飲食店にクレームを言う場合には、くれぐれも相当な限度にとどめることが大切です。
飲食店では、ぼったくりや無銭飲食などの支払いに関するトラブルが良く起こります。
ぼったくりのトラブルとは、店が法外な飲食代を要求することによる問題です。
店外にきちんと料金の表示をしなかったり、わざと誤解を招くような表示をしたり、きちんと料金の説明をしなかったりして、後になって驚くほど多額な請求をするのです。
ぼったくりというと、キャバクラなどの風俗店で多いイメージがありますが、一般の飲食店でも起こることがあります。
飲食料金だけではなく、サービス料やチャージ料などが請求されることも多いです。
ぼったくりは犯罪行為になることがあります。たとえば、実際とは異なる料金を告げて料理を注文させて、法外な代金の支払いをさせるのは詐欺罪になる可能性がありますし、支払いを断られた場合に恫喝して支払わせると、恐喝罪になる可能性もあります。

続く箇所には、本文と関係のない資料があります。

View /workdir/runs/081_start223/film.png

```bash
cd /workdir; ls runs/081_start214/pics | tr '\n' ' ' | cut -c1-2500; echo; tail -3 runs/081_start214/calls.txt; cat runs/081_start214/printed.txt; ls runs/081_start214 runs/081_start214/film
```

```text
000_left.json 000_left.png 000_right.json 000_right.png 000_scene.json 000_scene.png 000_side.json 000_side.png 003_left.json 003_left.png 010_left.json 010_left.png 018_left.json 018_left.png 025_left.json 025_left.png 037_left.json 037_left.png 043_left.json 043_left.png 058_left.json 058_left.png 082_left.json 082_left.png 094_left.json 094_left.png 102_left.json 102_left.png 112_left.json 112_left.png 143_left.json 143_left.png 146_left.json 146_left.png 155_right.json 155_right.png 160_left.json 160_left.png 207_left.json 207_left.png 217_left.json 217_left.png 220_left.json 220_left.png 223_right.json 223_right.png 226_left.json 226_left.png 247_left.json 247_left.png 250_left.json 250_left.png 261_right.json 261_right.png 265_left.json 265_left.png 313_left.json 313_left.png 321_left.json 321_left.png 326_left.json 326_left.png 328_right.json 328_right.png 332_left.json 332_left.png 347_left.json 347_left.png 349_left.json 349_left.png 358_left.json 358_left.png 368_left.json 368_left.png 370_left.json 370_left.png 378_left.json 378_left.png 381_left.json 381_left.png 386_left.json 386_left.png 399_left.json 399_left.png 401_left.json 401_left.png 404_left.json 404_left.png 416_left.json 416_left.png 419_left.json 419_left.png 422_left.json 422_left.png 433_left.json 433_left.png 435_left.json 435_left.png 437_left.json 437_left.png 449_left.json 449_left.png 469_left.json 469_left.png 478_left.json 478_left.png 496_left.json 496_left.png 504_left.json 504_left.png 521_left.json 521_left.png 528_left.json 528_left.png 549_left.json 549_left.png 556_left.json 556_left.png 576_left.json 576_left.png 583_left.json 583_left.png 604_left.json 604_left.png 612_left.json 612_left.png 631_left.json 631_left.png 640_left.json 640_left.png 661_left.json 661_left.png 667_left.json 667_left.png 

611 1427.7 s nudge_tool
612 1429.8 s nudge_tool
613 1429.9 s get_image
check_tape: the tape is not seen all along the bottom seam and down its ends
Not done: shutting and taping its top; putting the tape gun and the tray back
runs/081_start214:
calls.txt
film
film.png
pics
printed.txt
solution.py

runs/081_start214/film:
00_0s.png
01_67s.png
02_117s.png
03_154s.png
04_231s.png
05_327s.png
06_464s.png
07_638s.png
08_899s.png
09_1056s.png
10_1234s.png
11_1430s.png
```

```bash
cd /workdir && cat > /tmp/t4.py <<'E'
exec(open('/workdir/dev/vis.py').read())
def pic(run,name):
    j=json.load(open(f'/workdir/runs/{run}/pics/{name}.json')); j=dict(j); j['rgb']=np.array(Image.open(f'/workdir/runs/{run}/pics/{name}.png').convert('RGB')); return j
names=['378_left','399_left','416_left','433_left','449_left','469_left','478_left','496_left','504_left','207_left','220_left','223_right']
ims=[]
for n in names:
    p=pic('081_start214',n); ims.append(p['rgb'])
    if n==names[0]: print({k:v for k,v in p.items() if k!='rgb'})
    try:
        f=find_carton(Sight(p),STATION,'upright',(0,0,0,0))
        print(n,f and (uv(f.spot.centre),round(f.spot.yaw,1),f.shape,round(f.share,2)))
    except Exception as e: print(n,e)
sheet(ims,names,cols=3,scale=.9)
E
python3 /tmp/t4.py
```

追加料金がかかるけれども、「ぼったくり」とまでは言えないのではないかという程度に抑えている「プチぼったくり」の飲食店もあるので、注意が必要です。
また、当然のことですが、無銭飲食をしないことも重要です。
無銭飲食は犯罪になります。はじめから支払う意思がなければ詐欺罪になってしまいますし、店内に入ってからお金がないことに気づいた場合にも、支払いの際に嘘をついて支払いをせずに逃げた場合には、やはり詐欺利得罪が成立してしまいます。
店で料理をいただいた後、支払いの段になってお金がないことに気づいたら、正直に話してきちんとお金を持ってきて、支払いをしましょう。そうすれば犯罪が成立にすることはありません。
今回は、飲食店利用にまつわる法的なトラブルについて解説しました。
飲食店の利用の際には、さまざまなトラブルが起こります。予約キャンセルの際や、店内での飲食時、さらには支払いの段にも問題は起こります。
これらのトラブルに遭わないためには、マナーを守って常識的に対応することが大切です。
過剰なクレームをつけると、こちらが犯罪者扱いされてしまうおそれもあるので注意しましょう。
今回の記事を参考にして、上手にトラブルを避けて飲食店を利用して、食事やお酒を楽しみましょう。